No segundo mandato, o governo Lula optou por uma estratégia mais sutil, da qual constam uma grande ampliação do leque dos beneficiários das verbas publicitárias do Executivo — a rigor, iniciada já no primeiro mandato —, e uma postura mais agressiva, exemplificada pelo blog da Petrobras, lançado em meio a discursos ornados por chavões, mas cujo objetivo era mesmo atemorizar a imprensa profissional. Mas errou na dose ao quebrar a relação de sigilo entre repórter e fonte. Teve de recuar. Não há nada de ilegal no blog da empresa. Havia um retrocesso no terreno da ética, depois corrigido. Também não parece existir ilegalidade na política de distribuição de verbas publicitárias, com prioridade para veículos da imprensa regional. Os números provam o alcance da estratégia: a Secretaria de Comunicação distribuiu, no ano passado, propaganda oficial entre 5.297 veículos.
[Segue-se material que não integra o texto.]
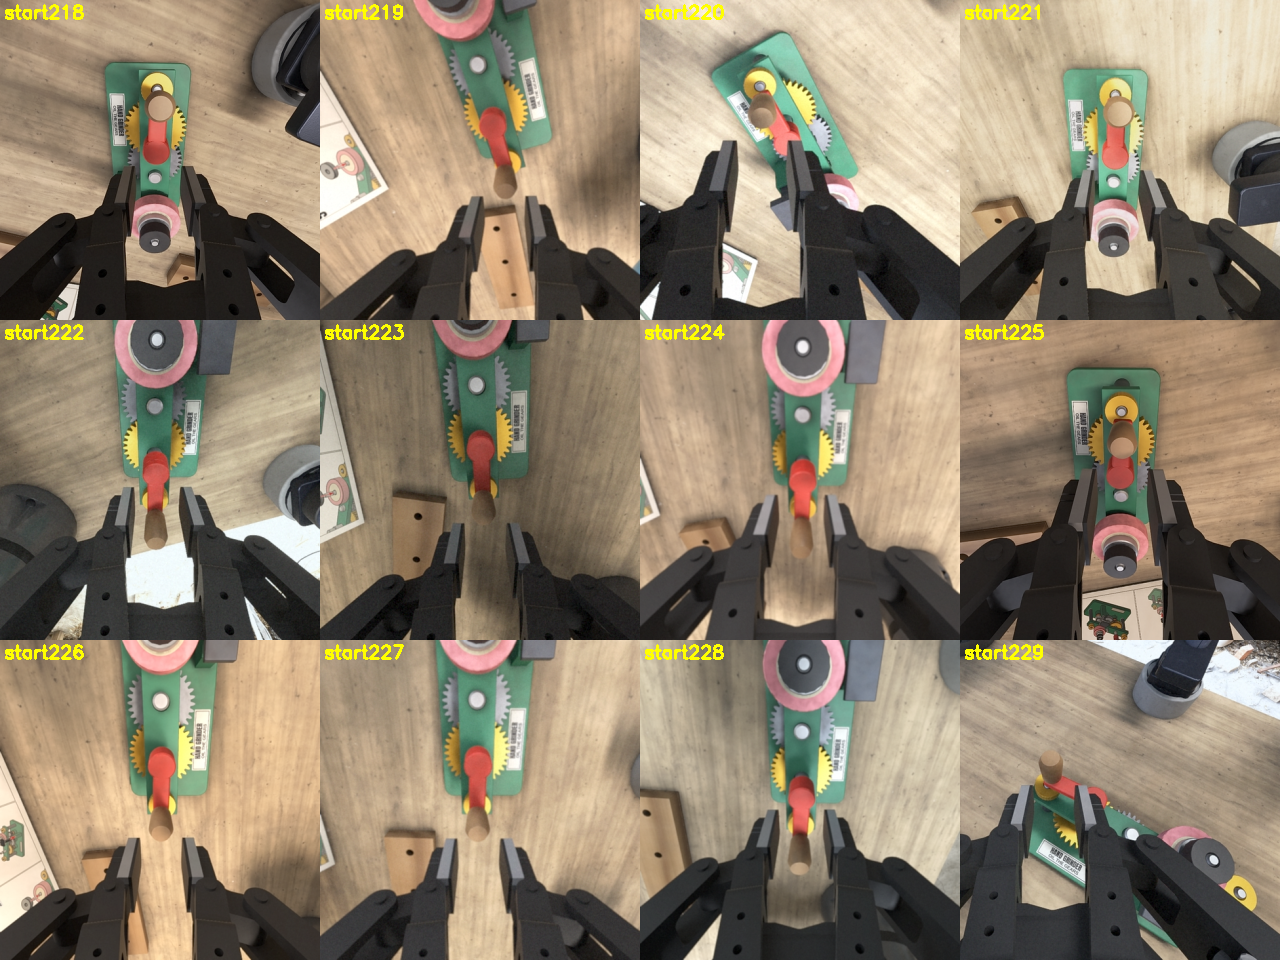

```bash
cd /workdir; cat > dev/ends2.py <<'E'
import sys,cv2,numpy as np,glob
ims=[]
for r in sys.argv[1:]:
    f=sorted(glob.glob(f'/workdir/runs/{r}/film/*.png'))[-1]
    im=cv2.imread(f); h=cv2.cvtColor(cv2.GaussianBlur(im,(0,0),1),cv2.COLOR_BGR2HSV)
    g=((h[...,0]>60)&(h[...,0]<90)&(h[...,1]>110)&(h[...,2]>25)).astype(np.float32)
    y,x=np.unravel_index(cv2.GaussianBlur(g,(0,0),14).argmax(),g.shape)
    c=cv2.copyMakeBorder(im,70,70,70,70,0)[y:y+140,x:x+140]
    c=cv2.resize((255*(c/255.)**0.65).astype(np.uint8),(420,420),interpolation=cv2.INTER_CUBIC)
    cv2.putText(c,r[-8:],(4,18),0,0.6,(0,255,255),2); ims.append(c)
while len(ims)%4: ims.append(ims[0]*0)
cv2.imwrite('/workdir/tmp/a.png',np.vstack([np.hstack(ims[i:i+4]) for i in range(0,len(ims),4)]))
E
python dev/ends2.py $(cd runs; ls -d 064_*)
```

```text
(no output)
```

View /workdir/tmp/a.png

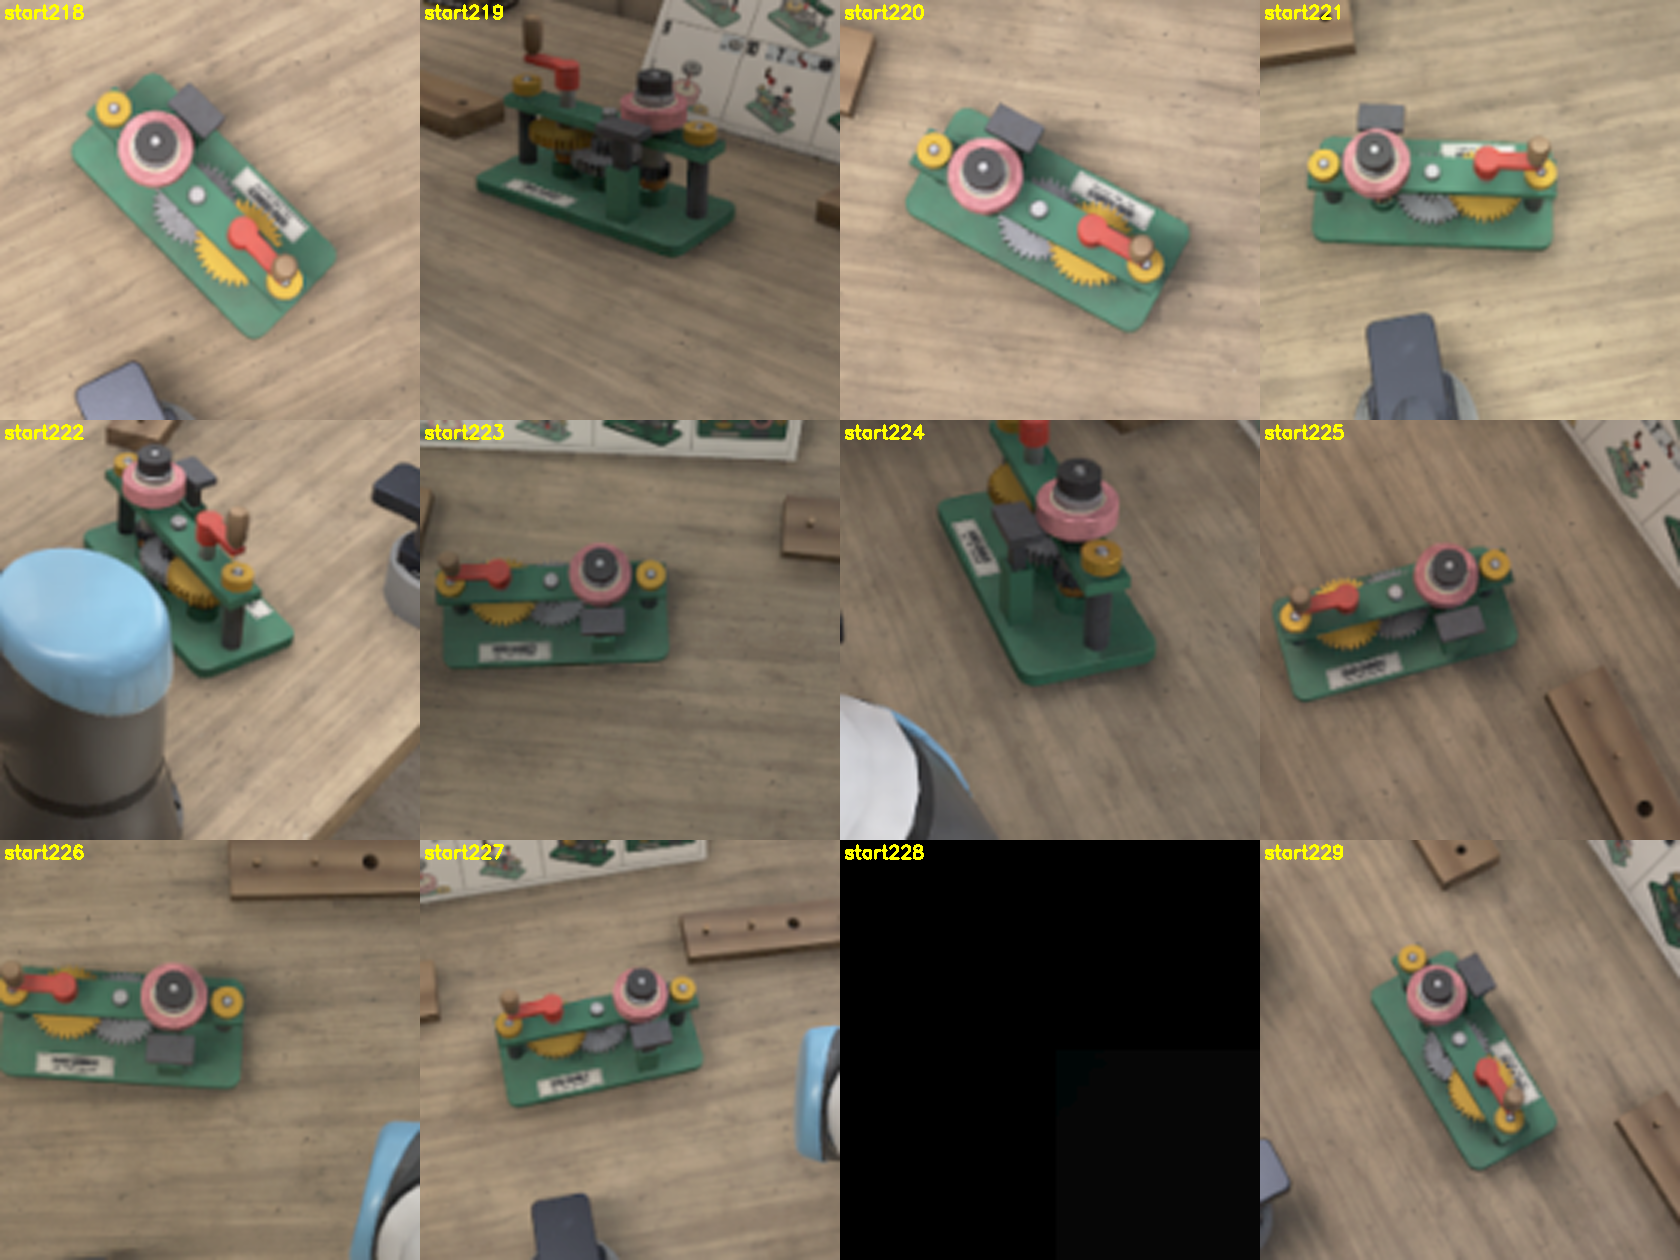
Em 2003, foram 499. Não é ilegal, mas se trata de indiscutível desvio de verba pública para pequenas empresas de comunicação que tendem a ficar dependentes da propaganda oficial —, ao contrário da imprensa profissional de grandes centros. A coluna do presidente, oferecida a jornais populares, é outra evidência do projeto de cooptação de parte da mídia.
É muito descaramento. As pequenas empresas podem ficar dependentes! É como dar comida aos pobres, eles viciam! Mandem os anúncios para as grandes, elas vivem de outros expedientes, não terão azia e má digestão. Por favor, leiam o excelente texto de Franklin Martins que desnuda este argumento do oligopólio da mídia.
Assim como a montagem de uma rede sindical de comunicações no ABC paulista, sustentada por verbas publicitárias oficiais, visa também a influenciar eleitores. Não há justificativa técnica para a inserção de anúncios neste tipo de veículo.
O absurdo é colossal. O argumento é que permitir a democratização da informação leva ao perigo de influenciar eleitores! Como assim? A grande mídia não influencia? Ou terá em seguida outro discurso sobre sua isenção? Desfaçatez tem limites. Aqui já é crime.
Operações como essas são conhecidas. Getúlio Vargas manejou recursos do Banco do Brasil com o mesmo objetivo. A História mostra que o desfecho é sempre uma conta com vários zeros endereçada ao Tesouro Nacional.
O final é primoroso, como se o velho jornal direitista em algum momento de sua história tenha se preocupado com as contas do Tesouro Nacional, logo ele que tanto se beneficiou com verbas de governos amigos. O que parece é existir uma emblemática ameaça. Lembra, no fundo, que Getúlio enfrentou uma pesada batalha da mídia que resultou em seu suicídio. Está claro o recado. Cabe a nós e ao governo dar a devida atenção ao barulho dos tambores. Eles querem briga.